When represented as a drawing instead of in numbers, the Fibonacci sequence creates the ‘golden’ spiral we mentioned earlier. Why golden? It’s something of an idea for the growth of things and is visible in nature. Sunflowers, cauliflowers, the family tree of bees, DNA molecules, hurricanes, nautiluses, and even the human face (one nose, two eyes, three limb segments etc) follow the Fibonacci sequence. The song Lateralus by the progressive metal band Tool uses the Fibonacci sequence to order the number of syllables of its lyrics, too. 

Why? Who knows.

The Fibonacci Betting System

Hopefully, by now, you’ll be able to see that the Fibonacci betting system follows the famous sequence in some way or another. If you’d like to use it in a casino game (it’s applicable to anything where bets are placed and won or lost), simply write it down and keep to the following rules:

  • Bet one whole unit according to your position on the Fibonacci sequence, which is determined by;
    • One step forward on a losing bet or;
    • Two steps backwards on a winning bet.

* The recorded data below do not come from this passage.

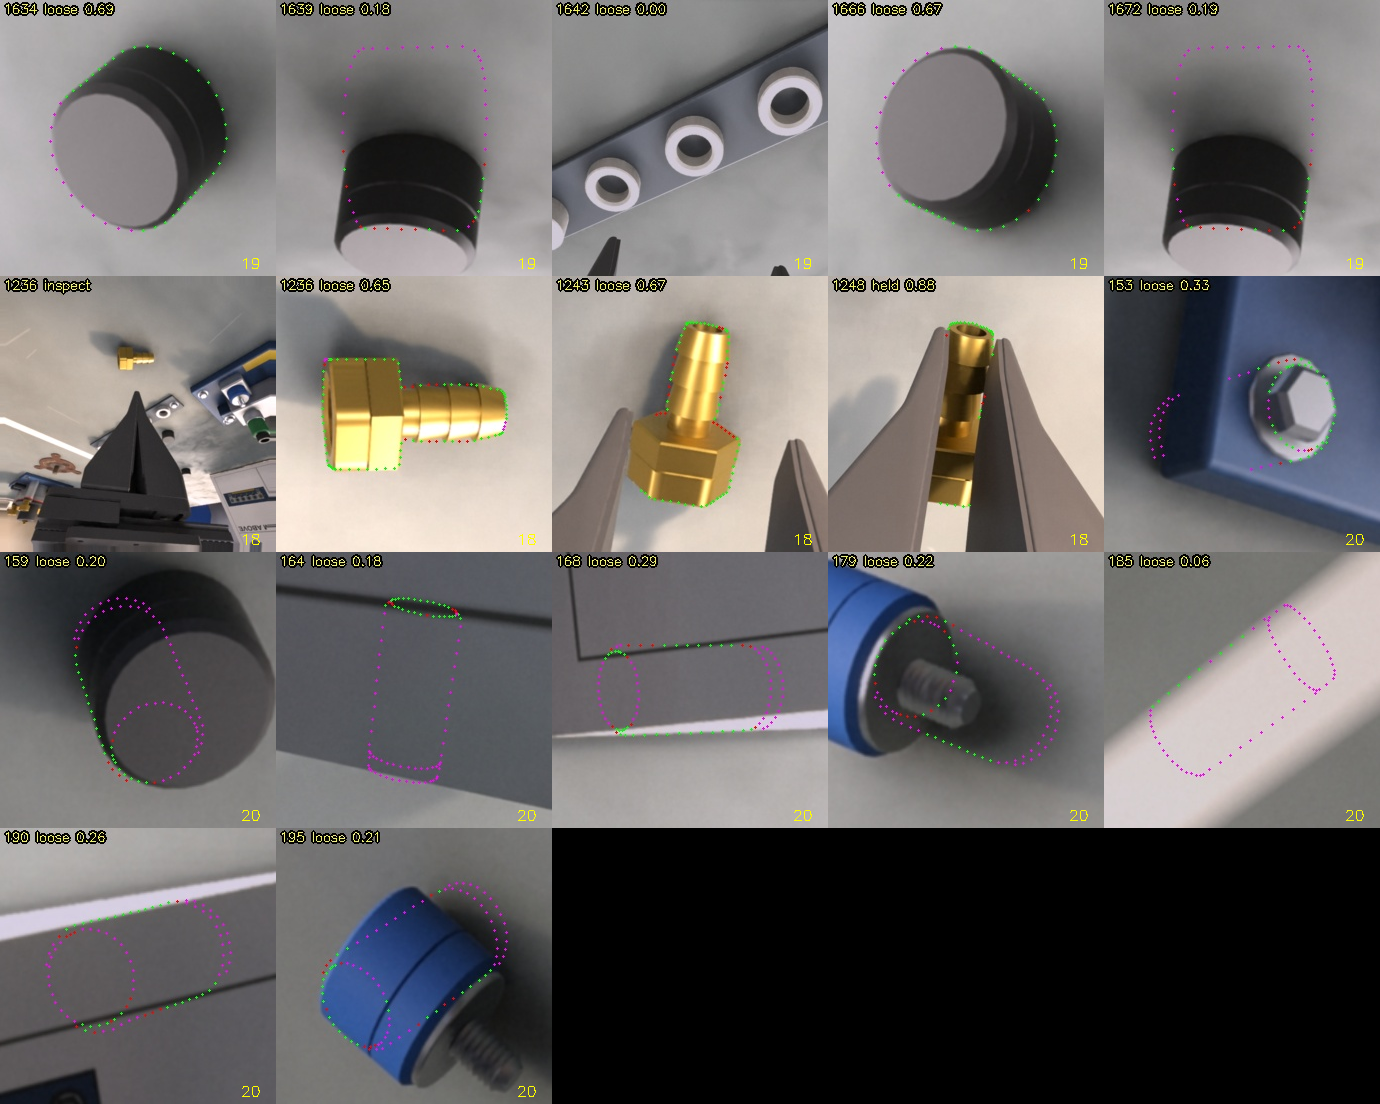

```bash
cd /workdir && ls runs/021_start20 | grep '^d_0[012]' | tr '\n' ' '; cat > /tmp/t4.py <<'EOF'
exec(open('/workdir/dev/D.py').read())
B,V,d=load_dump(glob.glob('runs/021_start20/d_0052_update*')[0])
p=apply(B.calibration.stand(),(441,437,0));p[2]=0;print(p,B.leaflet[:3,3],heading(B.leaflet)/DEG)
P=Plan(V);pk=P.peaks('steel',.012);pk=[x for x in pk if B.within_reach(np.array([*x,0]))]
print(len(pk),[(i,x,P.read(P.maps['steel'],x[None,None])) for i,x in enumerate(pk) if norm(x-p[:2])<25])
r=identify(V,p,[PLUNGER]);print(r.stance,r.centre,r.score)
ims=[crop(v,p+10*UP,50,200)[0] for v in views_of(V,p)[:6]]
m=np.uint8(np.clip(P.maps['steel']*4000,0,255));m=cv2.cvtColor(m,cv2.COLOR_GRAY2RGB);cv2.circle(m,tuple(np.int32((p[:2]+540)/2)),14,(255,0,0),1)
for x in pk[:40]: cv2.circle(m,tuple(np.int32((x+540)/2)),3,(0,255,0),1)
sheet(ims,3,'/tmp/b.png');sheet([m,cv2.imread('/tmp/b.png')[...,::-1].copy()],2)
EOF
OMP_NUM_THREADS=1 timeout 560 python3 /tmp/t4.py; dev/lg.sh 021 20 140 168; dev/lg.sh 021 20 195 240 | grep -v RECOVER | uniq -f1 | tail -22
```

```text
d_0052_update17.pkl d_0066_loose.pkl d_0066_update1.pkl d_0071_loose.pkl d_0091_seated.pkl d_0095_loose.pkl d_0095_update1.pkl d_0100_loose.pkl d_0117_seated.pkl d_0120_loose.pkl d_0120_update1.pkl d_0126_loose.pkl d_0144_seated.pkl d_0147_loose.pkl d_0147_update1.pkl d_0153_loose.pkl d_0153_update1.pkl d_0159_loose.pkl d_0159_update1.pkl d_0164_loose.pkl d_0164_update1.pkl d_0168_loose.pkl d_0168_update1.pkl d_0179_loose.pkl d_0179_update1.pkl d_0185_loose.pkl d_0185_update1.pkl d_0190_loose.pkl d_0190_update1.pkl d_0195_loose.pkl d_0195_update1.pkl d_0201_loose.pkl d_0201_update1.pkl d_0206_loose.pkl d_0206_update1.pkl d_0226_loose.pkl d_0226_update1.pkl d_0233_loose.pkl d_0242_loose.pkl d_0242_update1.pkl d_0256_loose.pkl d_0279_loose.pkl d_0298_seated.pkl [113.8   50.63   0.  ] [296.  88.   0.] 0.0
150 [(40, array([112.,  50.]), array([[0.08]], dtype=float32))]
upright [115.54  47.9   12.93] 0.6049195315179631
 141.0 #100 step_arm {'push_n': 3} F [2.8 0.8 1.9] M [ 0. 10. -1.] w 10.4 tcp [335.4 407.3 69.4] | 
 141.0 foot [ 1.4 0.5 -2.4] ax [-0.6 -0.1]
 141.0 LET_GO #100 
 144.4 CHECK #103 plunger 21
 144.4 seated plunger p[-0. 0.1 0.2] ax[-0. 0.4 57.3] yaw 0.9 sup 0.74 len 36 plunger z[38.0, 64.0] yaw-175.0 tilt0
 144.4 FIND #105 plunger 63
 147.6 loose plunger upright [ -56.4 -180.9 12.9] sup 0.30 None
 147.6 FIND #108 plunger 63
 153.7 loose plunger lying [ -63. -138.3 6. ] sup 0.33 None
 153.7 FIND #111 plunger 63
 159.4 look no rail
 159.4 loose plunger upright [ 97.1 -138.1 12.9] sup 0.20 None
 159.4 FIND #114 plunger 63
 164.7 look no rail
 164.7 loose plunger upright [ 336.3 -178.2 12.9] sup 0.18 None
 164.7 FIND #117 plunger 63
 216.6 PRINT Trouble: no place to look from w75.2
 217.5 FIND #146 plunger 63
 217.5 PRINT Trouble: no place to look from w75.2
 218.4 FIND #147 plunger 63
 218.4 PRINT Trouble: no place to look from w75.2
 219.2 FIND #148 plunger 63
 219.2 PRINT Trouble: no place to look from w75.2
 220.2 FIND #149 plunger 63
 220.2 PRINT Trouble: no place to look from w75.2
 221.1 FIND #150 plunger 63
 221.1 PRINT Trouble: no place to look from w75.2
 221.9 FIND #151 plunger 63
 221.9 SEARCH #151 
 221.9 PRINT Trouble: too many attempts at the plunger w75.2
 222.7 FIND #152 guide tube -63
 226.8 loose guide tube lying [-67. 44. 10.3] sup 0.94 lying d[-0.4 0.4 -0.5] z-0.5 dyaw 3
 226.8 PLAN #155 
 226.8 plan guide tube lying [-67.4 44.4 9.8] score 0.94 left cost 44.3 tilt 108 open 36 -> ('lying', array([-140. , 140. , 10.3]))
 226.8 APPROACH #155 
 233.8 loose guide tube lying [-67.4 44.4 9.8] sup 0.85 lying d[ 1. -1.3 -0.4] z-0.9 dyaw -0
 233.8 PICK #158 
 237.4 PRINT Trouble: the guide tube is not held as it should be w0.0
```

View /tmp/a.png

You will begin on 1, which represents one whole unit at the first stage. If you lose, bet 1 again; if you lose, bet 2; if you lose, bet 3; if you lose, bet 5 … and so forth. Winning on 5 will take you two steps down the sequence, to 2 – and then 1. You can restart the sequence from this position, as it’s not possible to go any further back.

What’s Wrong with it?

The Fibonacci betting sequence is based upon chasing losses in even markets (even/odd, win/loss, black/red, etc.) until the player wins, gives up, or runs out of money. Once again, this process takes way too many cues from the gamblers’ fallacy. While everyday logic might dictate that a coin toss has to land on heads eventually, theoretically, it doesn’t. The only reliable aspect of a 50:50 chance is that you will get both outcomes eventually. Try it yourself. See what number you get to by assigning +1 to heads and -1 to tails and flipping the coin ten times. Is it zero?

The Fibonacci sequence is known as a negative progression, which means betting more (and more) when you’re losing. It’s not hard to see the problems with this kind of wagering and it’s widely criticised by gambling experts. If you have infinite time and an infinite bankroll, then the Fibonacci sequence is a sound way of betting but, for the average roulette player, having to stake £5 (on an initial stake of £1) on the fourth loss in a row isn’t anybody’s idea of a practical progression towards getting some sort of significant win

Did You Know?

The Fibonacci sequence has a very long history, going back to the 13th century. However, Fibonacci, then known as Leonardo of Pisa, originally invented his famous concept to calculate the spread of rapid populations. Separate from Fibonacci, though, the number sequence of 0-1-1-2-3-5, etc. may actually have its roots in 450BC in India.